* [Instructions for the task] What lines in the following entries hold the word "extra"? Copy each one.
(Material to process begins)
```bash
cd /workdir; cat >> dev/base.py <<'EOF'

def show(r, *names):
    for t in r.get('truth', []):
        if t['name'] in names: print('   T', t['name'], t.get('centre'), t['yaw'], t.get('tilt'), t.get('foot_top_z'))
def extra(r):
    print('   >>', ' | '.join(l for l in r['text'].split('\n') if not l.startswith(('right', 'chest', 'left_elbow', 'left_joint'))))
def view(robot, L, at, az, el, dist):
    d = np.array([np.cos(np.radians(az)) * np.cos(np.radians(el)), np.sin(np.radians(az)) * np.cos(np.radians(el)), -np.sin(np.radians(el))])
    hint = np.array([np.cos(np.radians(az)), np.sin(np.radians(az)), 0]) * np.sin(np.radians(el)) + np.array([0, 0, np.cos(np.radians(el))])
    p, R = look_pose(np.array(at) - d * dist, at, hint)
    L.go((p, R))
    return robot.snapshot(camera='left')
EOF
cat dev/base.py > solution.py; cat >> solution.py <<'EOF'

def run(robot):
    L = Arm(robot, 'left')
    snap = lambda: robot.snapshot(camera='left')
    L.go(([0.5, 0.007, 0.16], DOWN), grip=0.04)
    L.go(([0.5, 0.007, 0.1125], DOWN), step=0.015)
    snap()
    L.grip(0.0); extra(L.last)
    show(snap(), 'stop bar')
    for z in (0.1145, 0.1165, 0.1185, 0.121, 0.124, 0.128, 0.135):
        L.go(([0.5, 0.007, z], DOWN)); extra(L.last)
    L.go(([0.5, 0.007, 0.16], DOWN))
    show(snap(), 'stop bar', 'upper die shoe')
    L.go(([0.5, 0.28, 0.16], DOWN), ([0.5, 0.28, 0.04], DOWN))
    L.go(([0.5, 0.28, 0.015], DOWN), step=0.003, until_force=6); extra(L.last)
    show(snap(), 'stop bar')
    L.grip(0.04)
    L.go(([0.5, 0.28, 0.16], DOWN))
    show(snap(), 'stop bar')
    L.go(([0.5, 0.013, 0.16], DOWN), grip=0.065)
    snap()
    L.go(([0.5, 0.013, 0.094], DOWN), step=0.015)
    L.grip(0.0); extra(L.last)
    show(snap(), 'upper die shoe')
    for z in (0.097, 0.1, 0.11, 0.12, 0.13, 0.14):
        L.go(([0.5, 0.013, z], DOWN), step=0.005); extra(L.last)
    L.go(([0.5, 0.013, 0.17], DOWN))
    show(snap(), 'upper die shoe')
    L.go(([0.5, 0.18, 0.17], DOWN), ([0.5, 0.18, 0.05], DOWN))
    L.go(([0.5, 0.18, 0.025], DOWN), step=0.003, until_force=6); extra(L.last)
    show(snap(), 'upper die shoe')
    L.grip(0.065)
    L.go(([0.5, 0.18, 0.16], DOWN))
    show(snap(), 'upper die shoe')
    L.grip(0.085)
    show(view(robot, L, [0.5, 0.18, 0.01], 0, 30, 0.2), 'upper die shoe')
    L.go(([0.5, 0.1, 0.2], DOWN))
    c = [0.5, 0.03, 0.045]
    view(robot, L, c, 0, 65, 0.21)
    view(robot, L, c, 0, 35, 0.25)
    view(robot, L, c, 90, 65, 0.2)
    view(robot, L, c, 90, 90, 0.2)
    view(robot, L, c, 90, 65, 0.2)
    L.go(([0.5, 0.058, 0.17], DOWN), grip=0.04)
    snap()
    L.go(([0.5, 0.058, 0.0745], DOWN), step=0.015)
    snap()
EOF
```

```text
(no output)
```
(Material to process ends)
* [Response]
def extra(r):
    L.grip(0.0); extra(L.last)
        L.go(([0.5, 0.007, z], DOWN)); extra(L.last)
    L.go(([0.5, 0.28, 0.015], DOWN), step=0.003, until_force=6); extra(L.last)
    L.grip(0.0); extra(L.last)
        L.go(([0.5, 0.013, z], DOWN), step=0.005); extra(L.last)
    L.go(([0.5, 0.18, 0.025], DOWN), step=0.003, until_force=6); extra(L.last)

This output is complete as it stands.